Time to harbour better- Eugen TrombitasNew Zealand prides itself of having one of the more progressive Customs services in the world.

However, our Customs legislation has not kept pace with the digitalisation and globalisation of trade and travel and changes in global business models and practices.

We expect a discussion document on the review of the CEA in the next few weeks.

The current legislation, enacted in 1996 after a decade long review process, was a re-written version of the 1966 Customs legislation, which still had many of the provisions made in early 1900s.

Although the 1996 rewrite exercise was a landmark at the time, it did not replace all the Customs provisions but retained various rules in the 1966 legislation.

The 1996 rewrite was designed to propel the Customs framework into the 21st century, be innovative and give businesses flexibility.

Simplified process

The 1996 rewrite brought in simplified import entry procedures, introduced Customs Controlled Areas (CCAs), established an independent Customs Appeal Authority, modified the powers of officers on account of the Bill of Rights Act 1990 and introduced various administrative penalties.

The name of the Department at the time was changed to the New Zealand Customs Service (NZCS).

Almost 20 years later, it is time to assess the landmark 1996 changes.

Innovative approach

NZCS and our government now have the opportunity to create a legislative framework that is modern and meets the dual objectives of border protection and business growth.

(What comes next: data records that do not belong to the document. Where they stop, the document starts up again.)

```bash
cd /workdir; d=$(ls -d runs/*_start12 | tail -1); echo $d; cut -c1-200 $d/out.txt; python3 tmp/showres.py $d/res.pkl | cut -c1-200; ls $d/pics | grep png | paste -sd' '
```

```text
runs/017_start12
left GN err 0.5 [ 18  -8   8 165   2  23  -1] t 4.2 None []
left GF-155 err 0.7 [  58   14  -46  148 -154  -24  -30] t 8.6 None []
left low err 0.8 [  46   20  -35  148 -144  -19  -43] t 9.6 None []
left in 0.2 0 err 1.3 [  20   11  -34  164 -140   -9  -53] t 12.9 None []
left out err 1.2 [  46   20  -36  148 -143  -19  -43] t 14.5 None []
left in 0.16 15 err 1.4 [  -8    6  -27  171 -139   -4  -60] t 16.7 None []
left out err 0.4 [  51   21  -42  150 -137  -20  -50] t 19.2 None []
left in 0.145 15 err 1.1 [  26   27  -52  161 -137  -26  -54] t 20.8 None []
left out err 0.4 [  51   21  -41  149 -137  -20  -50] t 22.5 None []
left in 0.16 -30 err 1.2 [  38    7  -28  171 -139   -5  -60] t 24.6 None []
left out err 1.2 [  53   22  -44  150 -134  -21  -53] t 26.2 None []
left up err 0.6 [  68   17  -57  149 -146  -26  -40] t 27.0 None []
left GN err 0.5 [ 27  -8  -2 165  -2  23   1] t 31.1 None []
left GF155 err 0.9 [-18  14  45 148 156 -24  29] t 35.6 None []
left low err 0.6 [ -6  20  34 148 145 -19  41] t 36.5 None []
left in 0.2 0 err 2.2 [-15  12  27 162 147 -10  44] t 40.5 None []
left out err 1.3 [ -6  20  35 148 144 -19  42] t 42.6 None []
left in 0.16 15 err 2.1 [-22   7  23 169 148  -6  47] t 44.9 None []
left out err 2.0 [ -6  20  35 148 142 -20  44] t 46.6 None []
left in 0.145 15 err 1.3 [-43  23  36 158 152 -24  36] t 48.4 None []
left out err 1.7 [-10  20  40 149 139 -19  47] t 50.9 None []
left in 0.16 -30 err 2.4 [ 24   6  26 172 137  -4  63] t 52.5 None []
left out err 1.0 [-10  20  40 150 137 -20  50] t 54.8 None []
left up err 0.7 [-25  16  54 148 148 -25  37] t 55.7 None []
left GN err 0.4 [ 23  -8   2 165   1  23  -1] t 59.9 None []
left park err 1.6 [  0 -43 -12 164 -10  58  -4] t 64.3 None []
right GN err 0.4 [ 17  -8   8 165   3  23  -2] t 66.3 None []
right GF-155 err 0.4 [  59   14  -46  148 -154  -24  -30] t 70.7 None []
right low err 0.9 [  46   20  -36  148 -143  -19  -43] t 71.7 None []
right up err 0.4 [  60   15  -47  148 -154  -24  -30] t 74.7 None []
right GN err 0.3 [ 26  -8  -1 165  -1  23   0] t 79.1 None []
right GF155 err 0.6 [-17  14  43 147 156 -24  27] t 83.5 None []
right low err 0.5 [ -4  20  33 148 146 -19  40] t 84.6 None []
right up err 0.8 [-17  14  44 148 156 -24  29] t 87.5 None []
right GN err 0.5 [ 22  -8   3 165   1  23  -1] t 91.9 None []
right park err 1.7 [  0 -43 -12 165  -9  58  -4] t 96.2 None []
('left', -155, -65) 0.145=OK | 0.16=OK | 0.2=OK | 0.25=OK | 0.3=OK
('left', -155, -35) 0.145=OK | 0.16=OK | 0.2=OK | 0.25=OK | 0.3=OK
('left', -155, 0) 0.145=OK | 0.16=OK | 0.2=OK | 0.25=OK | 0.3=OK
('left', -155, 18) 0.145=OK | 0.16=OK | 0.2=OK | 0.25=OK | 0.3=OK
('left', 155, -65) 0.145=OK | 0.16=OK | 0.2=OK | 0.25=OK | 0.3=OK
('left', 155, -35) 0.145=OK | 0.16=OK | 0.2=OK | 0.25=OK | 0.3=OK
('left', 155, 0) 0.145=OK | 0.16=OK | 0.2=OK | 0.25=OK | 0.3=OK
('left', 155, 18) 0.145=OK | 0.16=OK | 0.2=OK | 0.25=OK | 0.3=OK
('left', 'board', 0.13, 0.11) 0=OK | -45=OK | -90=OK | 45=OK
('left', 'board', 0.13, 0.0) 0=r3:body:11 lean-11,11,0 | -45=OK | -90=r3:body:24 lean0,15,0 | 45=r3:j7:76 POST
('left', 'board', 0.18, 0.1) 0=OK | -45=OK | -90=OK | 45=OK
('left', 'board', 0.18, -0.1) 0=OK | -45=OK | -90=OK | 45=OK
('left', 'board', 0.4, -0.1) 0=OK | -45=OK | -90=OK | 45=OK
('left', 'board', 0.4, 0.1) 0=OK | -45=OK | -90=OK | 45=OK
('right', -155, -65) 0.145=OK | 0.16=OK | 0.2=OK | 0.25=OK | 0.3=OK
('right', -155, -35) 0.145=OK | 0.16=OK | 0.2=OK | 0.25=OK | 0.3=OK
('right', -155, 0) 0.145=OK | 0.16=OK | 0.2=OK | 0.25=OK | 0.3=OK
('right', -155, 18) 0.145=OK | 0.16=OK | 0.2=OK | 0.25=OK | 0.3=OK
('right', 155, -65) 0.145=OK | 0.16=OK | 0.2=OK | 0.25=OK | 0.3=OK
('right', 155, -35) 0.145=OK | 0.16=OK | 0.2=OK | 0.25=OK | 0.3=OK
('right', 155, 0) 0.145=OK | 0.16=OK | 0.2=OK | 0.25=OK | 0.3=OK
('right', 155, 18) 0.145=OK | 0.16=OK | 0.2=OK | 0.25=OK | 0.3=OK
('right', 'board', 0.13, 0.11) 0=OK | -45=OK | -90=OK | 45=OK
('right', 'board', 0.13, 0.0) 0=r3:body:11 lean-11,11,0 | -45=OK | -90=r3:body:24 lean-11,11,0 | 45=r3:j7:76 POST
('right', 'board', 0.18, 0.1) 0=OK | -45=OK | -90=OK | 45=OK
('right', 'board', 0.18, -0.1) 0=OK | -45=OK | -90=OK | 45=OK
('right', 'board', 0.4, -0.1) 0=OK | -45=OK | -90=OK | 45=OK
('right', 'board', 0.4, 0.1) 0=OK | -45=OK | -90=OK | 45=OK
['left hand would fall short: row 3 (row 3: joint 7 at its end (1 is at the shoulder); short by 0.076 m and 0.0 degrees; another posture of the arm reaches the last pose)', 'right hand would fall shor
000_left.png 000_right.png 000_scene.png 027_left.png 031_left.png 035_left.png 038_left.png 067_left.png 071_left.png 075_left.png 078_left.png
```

In recent times, NZCS has taken great strides in delivering innovation and better services through, for example, ‘SmartGate’ and ‘Trade Single Window.’

As noted in the Customs 2020 strategy, “Our goal is to make compliance easy to do and hard to avoid.”

NZCS’s ability to meet various economic and security objectives is constrained by detailed legislation that can be difficult to amend.

In our view, a more enabling and principles based approach to the CEA, supplemented by practical Customs rules, is worthwhile pursuing, as this would provide continued efficiencies in this area.

Ultimately, this will benefit all stakeholders and have a positive impact on NZ Inc.

New Document

We look forward to the upcoming discussion document.

Although there are many dimensions to the rewrite including border protection, security and inter-Governmental information functions, we have listed below a selection of issues that would concern businesses.

Facilitative approach preferred over prescriptive – reduce the volume of primary legislation and have compliance light Customs rules

Ensure that the new CEA is progressive legislation, keeps pace with digitalisation and modern business supply chains

Clarify the term ‘Enter the commerce of another country’ and how this affects the application of preferences under Free Trade Agreement for imports

Record keeping – in the digital age, the need to keep records in New Zealand (Section 95 current CEA)

Align Customs valuation methods with current tax/transfer pricing (TP) valuation methods

Simplify TP adjustment procedures and methodology

Consider if import GST (that can be claimed from Inland Revenue) should not be charged on the importation of goods by GST registered importers. Options here are removing import GST completely from these imports ensuring that they are outside the scope of Customs collection, applying a zero-rating or offset mechanism, licensing of importers (licensed importers would not have to pay import GST)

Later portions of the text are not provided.